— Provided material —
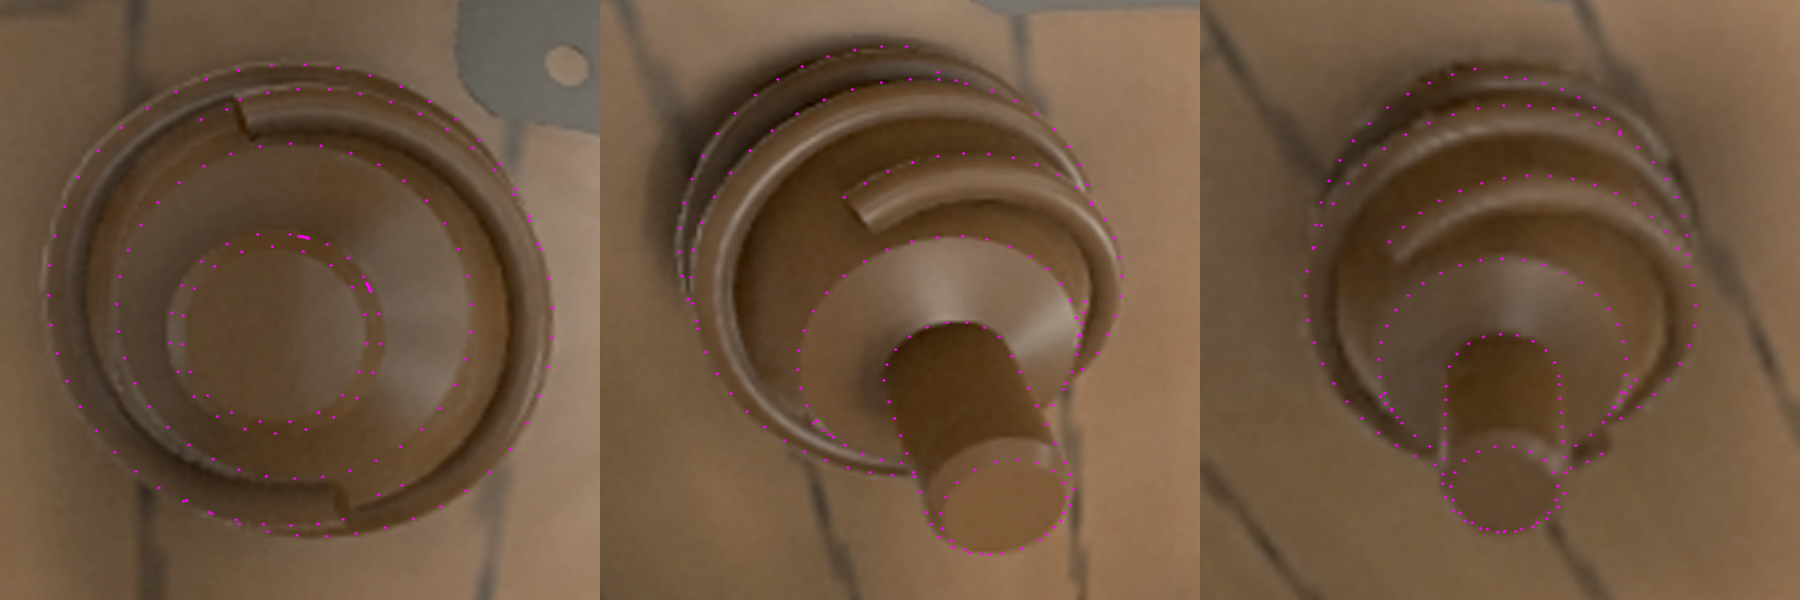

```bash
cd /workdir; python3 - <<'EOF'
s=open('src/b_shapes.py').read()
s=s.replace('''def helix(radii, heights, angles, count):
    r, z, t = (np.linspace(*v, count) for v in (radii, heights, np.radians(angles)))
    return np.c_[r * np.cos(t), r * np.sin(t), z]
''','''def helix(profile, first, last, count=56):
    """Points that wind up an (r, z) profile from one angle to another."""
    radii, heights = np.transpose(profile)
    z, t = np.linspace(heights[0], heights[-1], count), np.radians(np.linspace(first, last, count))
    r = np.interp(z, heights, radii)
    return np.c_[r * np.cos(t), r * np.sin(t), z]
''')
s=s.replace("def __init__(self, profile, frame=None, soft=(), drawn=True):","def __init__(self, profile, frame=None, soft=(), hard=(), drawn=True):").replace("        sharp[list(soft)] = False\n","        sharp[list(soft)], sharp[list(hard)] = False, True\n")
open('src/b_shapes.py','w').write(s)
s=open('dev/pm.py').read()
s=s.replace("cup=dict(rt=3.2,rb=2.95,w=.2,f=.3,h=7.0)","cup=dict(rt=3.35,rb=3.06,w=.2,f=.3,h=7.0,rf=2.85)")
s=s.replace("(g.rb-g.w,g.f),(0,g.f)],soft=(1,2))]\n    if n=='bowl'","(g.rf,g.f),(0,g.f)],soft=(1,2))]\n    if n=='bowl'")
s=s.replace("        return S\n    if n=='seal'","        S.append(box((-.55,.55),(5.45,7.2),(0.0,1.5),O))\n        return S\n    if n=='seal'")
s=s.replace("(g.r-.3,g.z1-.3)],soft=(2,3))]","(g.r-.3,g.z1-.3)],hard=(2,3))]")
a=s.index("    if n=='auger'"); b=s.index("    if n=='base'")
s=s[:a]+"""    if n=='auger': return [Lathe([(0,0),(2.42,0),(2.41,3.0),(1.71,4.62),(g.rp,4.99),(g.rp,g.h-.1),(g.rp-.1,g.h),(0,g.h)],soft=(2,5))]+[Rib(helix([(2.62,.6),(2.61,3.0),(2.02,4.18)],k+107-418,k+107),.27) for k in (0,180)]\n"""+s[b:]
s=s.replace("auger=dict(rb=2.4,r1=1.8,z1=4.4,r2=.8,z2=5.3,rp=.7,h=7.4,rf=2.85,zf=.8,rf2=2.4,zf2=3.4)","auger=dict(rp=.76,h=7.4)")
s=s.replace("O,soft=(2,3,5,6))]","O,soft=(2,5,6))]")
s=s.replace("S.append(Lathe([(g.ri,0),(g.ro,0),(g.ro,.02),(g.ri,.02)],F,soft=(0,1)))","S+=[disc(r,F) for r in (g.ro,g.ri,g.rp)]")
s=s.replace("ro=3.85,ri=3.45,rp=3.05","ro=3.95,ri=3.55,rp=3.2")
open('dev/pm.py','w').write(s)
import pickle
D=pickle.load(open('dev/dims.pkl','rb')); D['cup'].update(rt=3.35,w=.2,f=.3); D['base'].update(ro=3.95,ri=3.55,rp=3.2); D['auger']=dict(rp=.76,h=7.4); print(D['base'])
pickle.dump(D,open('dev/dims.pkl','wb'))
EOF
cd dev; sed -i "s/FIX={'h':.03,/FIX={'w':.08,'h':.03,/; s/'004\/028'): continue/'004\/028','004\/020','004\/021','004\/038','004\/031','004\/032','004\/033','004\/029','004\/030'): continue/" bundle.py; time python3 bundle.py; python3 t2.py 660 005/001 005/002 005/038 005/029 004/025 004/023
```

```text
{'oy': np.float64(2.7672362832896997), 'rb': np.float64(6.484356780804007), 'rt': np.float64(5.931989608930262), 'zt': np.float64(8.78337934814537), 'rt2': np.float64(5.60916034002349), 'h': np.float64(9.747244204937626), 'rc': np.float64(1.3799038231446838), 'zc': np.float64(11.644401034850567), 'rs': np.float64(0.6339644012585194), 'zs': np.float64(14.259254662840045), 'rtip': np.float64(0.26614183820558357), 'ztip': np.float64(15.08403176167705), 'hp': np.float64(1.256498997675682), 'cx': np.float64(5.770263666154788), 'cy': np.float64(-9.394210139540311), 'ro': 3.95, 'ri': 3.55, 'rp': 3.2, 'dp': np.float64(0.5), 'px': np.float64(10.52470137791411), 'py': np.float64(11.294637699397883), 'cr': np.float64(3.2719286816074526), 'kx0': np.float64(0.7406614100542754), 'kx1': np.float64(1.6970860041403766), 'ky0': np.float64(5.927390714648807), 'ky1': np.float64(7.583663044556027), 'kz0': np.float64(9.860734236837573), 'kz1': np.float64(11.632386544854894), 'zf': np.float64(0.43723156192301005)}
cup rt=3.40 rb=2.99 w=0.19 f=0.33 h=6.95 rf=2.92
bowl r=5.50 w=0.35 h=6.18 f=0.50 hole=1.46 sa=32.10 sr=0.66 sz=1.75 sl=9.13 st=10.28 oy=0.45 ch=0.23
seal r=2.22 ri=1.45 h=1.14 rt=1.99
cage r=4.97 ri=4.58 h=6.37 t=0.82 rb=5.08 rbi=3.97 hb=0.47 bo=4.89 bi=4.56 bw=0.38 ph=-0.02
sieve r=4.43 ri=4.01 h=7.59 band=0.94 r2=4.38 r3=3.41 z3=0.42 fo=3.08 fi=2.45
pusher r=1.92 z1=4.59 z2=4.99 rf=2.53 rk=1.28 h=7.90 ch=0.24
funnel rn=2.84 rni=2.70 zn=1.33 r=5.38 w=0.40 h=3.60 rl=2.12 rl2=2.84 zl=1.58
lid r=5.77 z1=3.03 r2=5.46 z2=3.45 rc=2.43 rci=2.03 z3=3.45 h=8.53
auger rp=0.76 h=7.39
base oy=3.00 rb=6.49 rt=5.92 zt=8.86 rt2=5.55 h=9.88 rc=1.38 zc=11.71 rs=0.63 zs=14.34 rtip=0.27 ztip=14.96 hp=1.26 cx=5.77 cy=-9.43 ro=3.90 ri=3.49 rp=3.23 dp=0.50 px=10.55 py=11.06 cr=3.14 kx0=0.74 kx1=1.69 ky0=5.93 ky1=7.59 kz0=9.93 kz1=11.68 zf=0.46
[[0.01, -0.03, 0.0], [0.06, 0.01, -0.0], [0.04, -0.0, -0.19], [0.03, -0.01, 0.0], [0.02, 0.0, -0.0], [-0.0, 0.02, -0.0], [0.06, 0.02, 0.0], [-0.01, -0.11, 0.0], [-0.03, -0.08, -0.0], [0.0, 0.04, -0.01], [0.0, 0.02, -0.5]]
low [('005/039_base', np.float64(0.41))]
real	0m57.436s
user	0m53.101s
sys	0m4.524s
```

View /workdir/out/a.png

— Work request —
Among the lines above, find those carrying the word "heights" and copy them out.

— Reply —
s=s.replace('''def helix(radii, heights, angles, count):
    r, z, t = (np.linspace(*v, count) for v in (radii, heights, np.radians(angles)))
    radii, heights = np.transpose(profile)
    z, t = np.linspace(heights[0], heights[-1], count), np.radians(np.linspace(first, last, count))
    r = np.interp(z, heights, radii)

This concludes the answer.